Fair enough. Yet Israel is today riven with disputes between the Ashkenazim (western Jews) and Sephardim (oriental Jews), and by conflicting perceptions about the unfinished Zionist business. Tension is also mounting between the ultra-Orthodox, the inheritors of the legacy bequeathed by David Ben- Gurion, and the `secularists’ who feel uncomfortable with rabbinical authority and the rising voice and power of orthodoxy. There is a sharp cleavage between the protagonists of peace and the hardliners in different parties, including Likud, who have turned "national security" into an obsession. Yitzhak Rabin’s assassination symbolised the great divide in Israeli society.

Gabriel R. Wardburg, former member of a left-wing socialist group, founding Vice-Chancellor of Haifa University and a scholar of international repute, has no individual and collective memory of the Holocaust. His family migrated from Germany wellbefore Hitler’s naked aggression against the Jews. But he was inspired, as were millions of fellow Jews, to return to the Promised Land and contribute his bit to the making of a nation.

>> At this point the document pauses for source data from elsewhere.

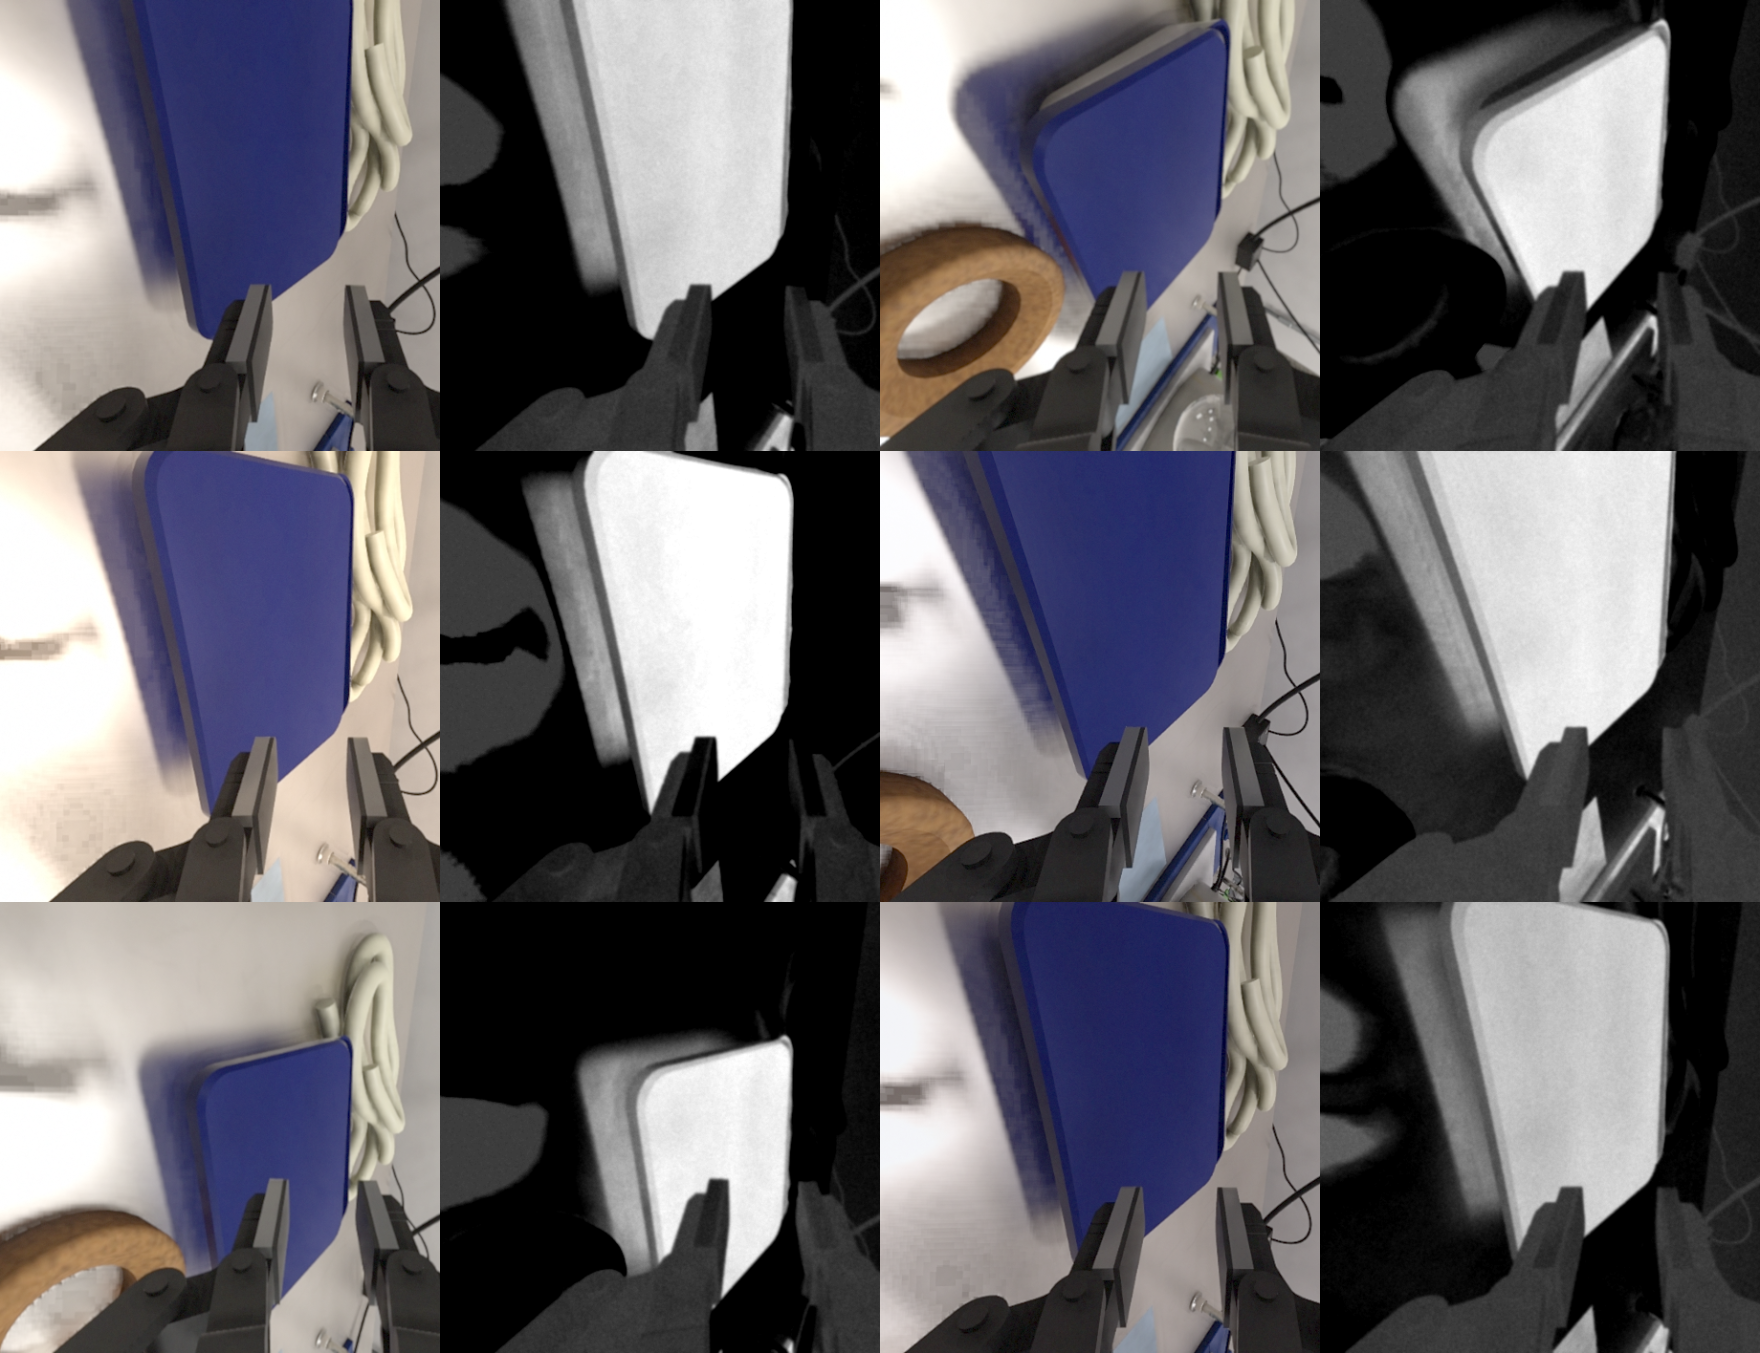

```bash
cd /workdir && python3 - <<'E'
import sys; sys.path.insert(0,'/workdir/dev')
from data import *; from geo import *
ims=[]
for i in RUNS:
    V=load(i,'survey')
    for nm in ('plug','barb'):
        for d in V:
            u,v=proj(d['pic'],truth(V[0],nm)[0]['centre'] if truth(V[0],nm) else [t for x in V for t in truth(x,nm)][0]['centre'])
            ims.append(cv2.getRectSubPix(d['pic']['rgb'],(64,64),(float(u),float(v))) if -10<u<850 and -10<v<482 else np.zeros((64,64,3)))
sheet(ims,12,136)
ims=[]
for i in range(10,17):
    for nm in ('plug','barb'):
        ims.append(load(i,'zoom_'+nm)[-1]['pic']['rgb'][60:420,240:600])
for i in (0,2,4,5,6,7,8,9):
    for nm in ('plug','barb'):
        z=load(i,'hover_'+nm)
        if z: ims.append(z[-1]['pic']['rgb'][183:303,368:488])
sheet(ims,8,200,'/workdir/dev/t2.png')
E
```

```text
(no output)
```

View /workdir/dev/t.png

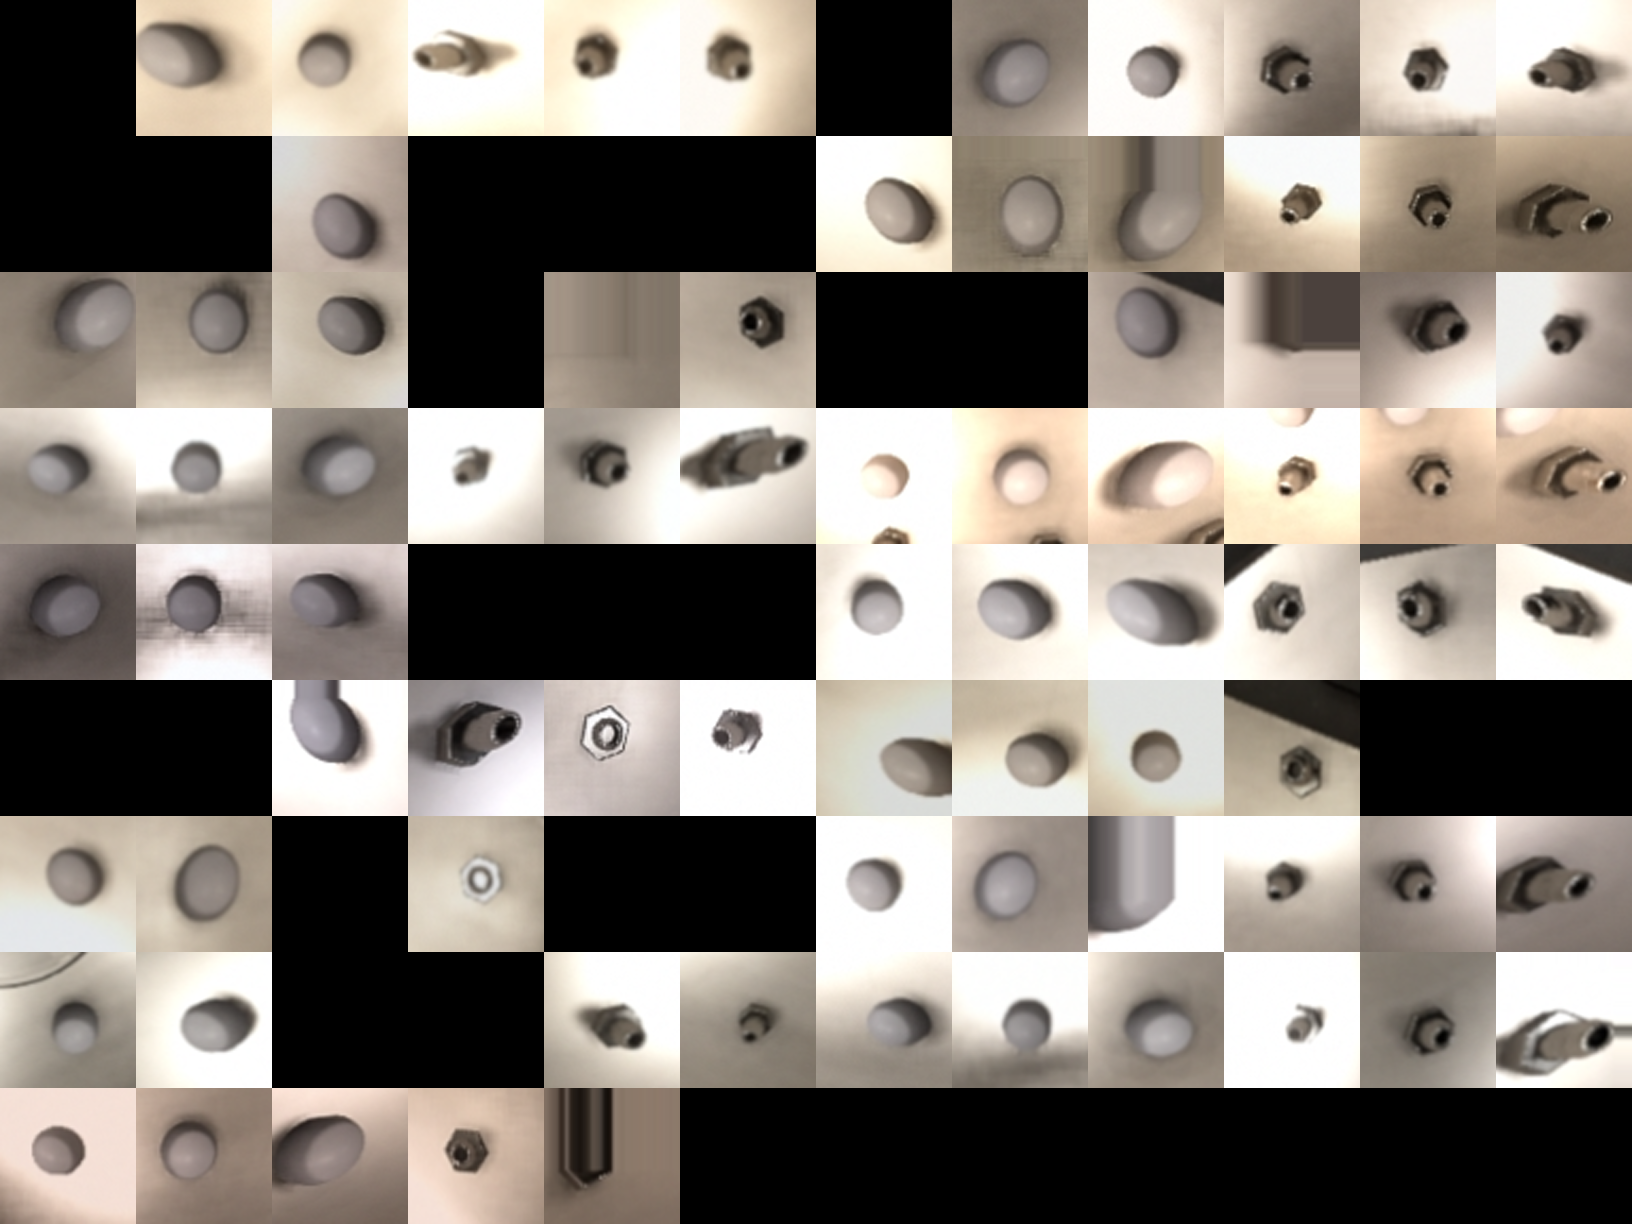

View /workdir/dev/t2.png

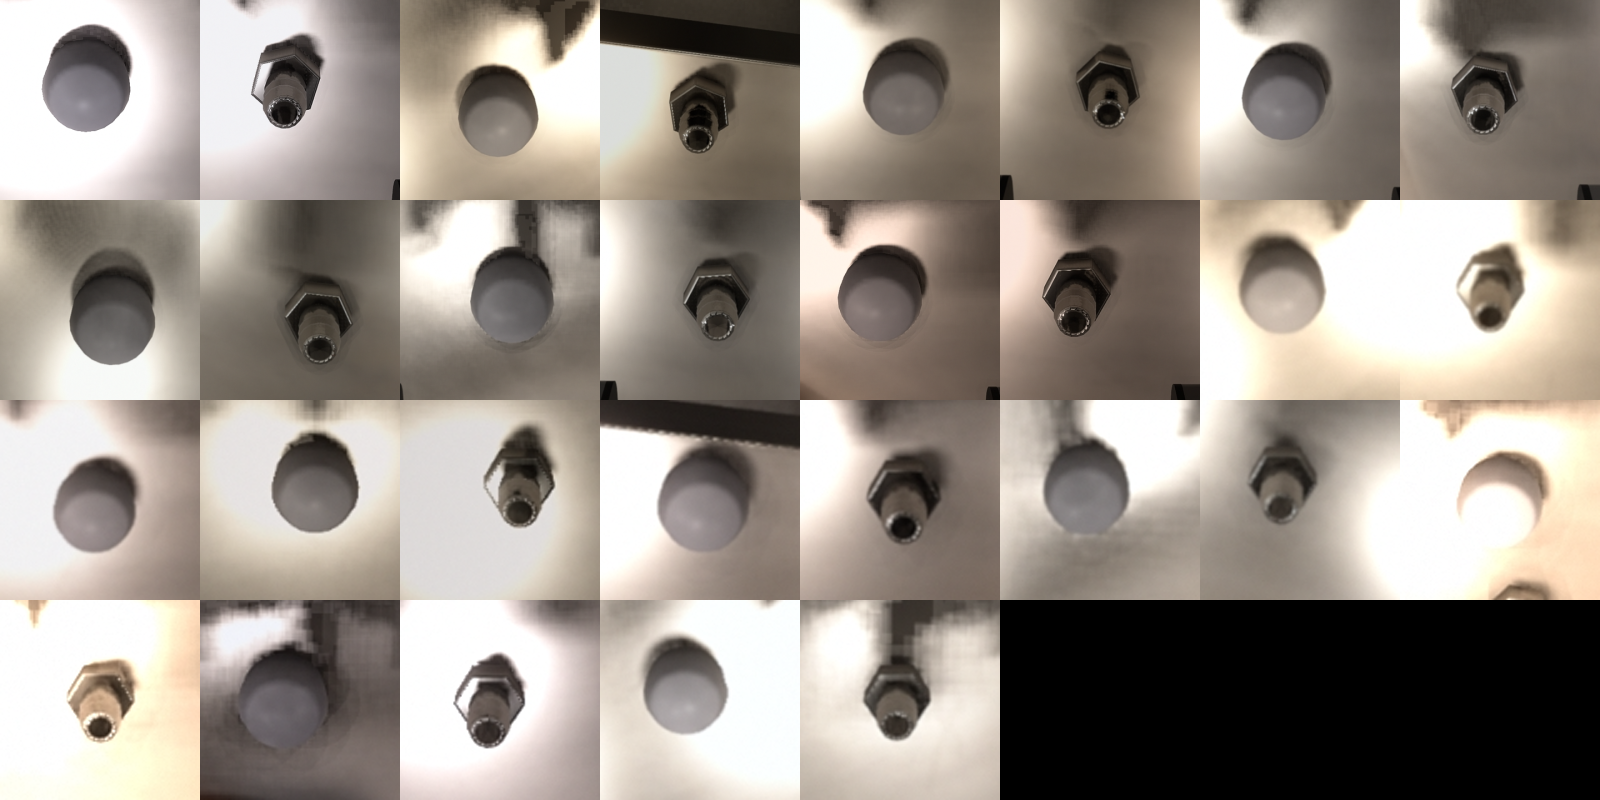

Wardburg, 71, is an intellectual with a difference, though his voice of reason, once muted in Tel Aviv and Jerusalem, is much more widely heard now than ever before. He speaks slowly but firmly. When asked if Israel was an illegitimate child of British colonialism, he reminded me that the birth of Israel is the natural culmination of Zionism, which was started in the late 19th century. The British, he insisted, were nowhere in the picture until the Balfour Declaration (1917) supported its objectives.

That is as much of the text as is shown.